I'd seen Santa. Creeping around my house.
Casey didn't need to know. She'd fight me, knowing I was out of bed, let alone what I planned on doing. Luke wouldn't call me back, which told me the sheriff's office was in over their heads between the weather and the domestic disturbances that always happened this time of year. If I called the dispatcher, she'd just think the flu had melted my brain. Besides, I had nothing much to report other than a tree that had been moved and two missing women who might just be watching A Charlie Brown Christmas rerun in Mrs. Boyes's bedroom.
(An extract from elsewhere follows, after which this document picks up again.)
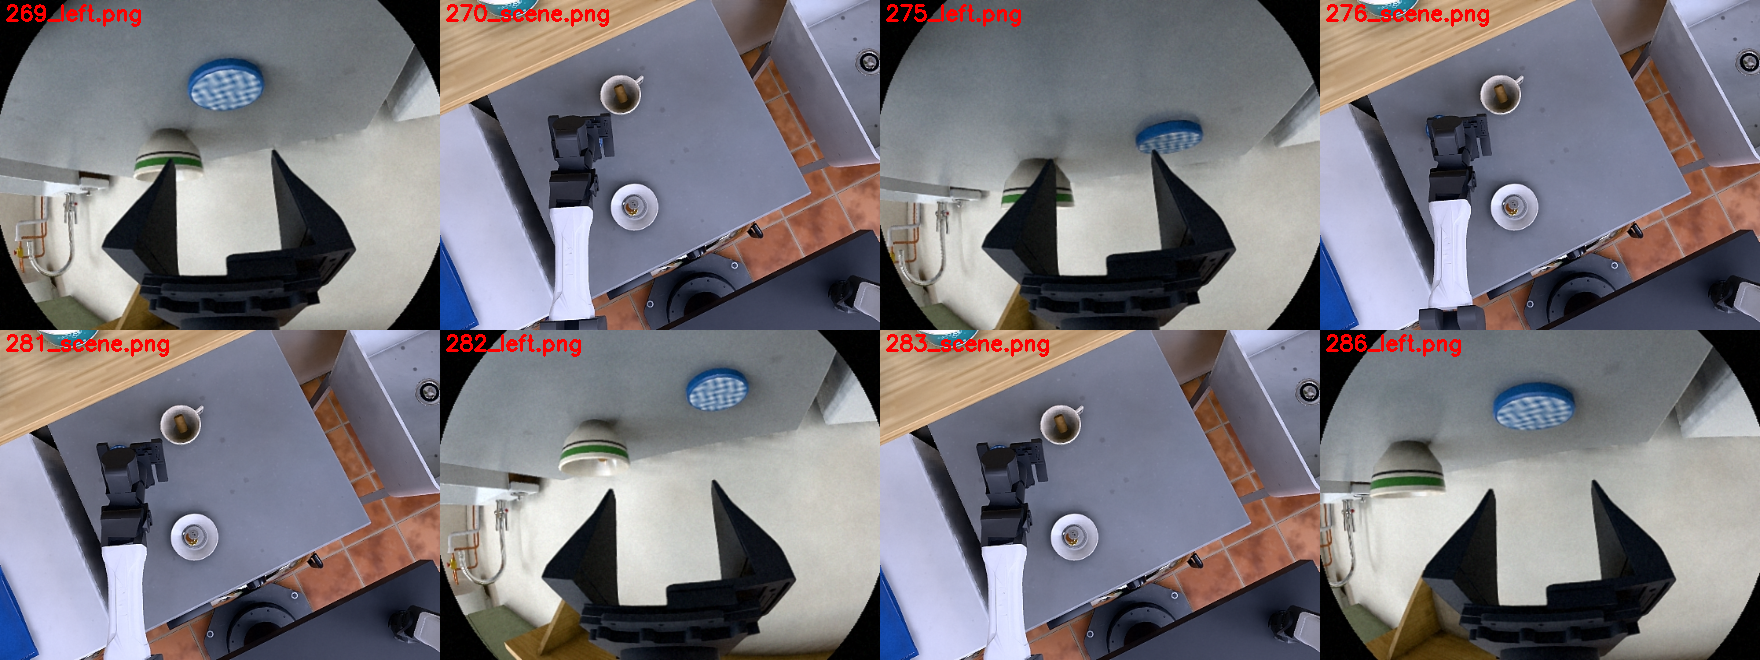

I'd unplugged Snug's lights, darkening the room, and half-hid against the wall. The light next door gave the nephew away, but even in the shifting shadows, the glowing end of a cigarette drifted near his face. He'd strolled around the edge of the house. Stopped in the corner of Mrs. Boyes's house, where he dragged on the cigarette then let his arm drop and hang. Facing my house. Like he was studying it.
My eyes narrowed. I no longer felt the chill. Heat poured off me, damp and angry. My sister and her baby were in my house. And this man had threatened her. For what? Watching our Pearl argue with him through his aunt's window? What was he hiding with that tree? And where the hell was Pearl?
I wanted in that house. But I couldn't leave Casey alone with Creepster Santa hanging outside my window. A light knock in the kitchen startled me. Creepy nephew was still standing next to his aunt's house, smoking. I left him to sneak down the hallway and peer into the kitchen.
The movie star was back. Casey had let her in. Dammit. It was going to be harder for me to sneak out with the prying eyes of the so-called PI in the house. But then, she'd keep an eye on Casey while I could see what the nephew was doing.